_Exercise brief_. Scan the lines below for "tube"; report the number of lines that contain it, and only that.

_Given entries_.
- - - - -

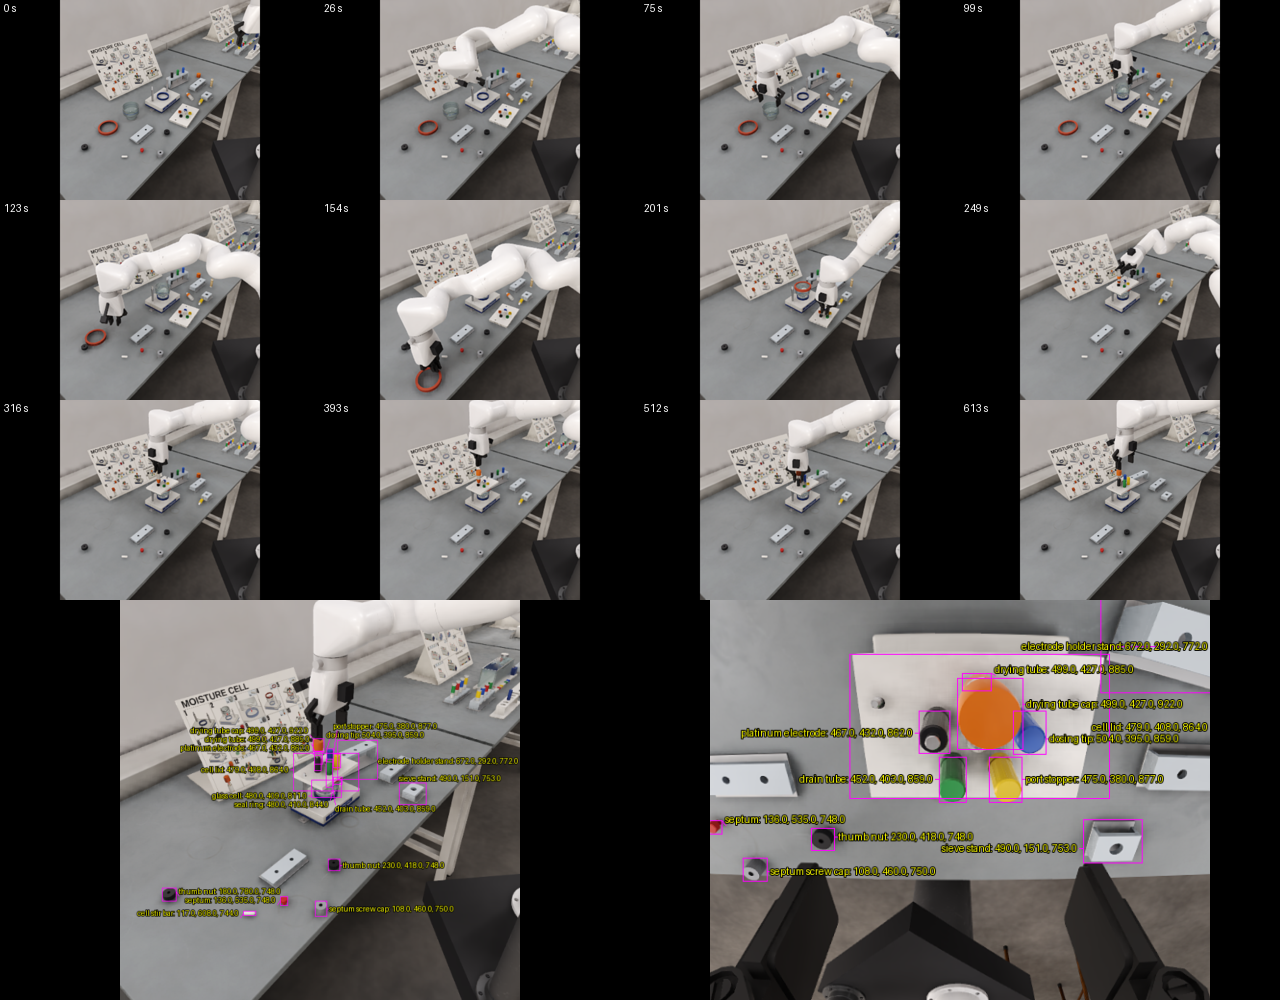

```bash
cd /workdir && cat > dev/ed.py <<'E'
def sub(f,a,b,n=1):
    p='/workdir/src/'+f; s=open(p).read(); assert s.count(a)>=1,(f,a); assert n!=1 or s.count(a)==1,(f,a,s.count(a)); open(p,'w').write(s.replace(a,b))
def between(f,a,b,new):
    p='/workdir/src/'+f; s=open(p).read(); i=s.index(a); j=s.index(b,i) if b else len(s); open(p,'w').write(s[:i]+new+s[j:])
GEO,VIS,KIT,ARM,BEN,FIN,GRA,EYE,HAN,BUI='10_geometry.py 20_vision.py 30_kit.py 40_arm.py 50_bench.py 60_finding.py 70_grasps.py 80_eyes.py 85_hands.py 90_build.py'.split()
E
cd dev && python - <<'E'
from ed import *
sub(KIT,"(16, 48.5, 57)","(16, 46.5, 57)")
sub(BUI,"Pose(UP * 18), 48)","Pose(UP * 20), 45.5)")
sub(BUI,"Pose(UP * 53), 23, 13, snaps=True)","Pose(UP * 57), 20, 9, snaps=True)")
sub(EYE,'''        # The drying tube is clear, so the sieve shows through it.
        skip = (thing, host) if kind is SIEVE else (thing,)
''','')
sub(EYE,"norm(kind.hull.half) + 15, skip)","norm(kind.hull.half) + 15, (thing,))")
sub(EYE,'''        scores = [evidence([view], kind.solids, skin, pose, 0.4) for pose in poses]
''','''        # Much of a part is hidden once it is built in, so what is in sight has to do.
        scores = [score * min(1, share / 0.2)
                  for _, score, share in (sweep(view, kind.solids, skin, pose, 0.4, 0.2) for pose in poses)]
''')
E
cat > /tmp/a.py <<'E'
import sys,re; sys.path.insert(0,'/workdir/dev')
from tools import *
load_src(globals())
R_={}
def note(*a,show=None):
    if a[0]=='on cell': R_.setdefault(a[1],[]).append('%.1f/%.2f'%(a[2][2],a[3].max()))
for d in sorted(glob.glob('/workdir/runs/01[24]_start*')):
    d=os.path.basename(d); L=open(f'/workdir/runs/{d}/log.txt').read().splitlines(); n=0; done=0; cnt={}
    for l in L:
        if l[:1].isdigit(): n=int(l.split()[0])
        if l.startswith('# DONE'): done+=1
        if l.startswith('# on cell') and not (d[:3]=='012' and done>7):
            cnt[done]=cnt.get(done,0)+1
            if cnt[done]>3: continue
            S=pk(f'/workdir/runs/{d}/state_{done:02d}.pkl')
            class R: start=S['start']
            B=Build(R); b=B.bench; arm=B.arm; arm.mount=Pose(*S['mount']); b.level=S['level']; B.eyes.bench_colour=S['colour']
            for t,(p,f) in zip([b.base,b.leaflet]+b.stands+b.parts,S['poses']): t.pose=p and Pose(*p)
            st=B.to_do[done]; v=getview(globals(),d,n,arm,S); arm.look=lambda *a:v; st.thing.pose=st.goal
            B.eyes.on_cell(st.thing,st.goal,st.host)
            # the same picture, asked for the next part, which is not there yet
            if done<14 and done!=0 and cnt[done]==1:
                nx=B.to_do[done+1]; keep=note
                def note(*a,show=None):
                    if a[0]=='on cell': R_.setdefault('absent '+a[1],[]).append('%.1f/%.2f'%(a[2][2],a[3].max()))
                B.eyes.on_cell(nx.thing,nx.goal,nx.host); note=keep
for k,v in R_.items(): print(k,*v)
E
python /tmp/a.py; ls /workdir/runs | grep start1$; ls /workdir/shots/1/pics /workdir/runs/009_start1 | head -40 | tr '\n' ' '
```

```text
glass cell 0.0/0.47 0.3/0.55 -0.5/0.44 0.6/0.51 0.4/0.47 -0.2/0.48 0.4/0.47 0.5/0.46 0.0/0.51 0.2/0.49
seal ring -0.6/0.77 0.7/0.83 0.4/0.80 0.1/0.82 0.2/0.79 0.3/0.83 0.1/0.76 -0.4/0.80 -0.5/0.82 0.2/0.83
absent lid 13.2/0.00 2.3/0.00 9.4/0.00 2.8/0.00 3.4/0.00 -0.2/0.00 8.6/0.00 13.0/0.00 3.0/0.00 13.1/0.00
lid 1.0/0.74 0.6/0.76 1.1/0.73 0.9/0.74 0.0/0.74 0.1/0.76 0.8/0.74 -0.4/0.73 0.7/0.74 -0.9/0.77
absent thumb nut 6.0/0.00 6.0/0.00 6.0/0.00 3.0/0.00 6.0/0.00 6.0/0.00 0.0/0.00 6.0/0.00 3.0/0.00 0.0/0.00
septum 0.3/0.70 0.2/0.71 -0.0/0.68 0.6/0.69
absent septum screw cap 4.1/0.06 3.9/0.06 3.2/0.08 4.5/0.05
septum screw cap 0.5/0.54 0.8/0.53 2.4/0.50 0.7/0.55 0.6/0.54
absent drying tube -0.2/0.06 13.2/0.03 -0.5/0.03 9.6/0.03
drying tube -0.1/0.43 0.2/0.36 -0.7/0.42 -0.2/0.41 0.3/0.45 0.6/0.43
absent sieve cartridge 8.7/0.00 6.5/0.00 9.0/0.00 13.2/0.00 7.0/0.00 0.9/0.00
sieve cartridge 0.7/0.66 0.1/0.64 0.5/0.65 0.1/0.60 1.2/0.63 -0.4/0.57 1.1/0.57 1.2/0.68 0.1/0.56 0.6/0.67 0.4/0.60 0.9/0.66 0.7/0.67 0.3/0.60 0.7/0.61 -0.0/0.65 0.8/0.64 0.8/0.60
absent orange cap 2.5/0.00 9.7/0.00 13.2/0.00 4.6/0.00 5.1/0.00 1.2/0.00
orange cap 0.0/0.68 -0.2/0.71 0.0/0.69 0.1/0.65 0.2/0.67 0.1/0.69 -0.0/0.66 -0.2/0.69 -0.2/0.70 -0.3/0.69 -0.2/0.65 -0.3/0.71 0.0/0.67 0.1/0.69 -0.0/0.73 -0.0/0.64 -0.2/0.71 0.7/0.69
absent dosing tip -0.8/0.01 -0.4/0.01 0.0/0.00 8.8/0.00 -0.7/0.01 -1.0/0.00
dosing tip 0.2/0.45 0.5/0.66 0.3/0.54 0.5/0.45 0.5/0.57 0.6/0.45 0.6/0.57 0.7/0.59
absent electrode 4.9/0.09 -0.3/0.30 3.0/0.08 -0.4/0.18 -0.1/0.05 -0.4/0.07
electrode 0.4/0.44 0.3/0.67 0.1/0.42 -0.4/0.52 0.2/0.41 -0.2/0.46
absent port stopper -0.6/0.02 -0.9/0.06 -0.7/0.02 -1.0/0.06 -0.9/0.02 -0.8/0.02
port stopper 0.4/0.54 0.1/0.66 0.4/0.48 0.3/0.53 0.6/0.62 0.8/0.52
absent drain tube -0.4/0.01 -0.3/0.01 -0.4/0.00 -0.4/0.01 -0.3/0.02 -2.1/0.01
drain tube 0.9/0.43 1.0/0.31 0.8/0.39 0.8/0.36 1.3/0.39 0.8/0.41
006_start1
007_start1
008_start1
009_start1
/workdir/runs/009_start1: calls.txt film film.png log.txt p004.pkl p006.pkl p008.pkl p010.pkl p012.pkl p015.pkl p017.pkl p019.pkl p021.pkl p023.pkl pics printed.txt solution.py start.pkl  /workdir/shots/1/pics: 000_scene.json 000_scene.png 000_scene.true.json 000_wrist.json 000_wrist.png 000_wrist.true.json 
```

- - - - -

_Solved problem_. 5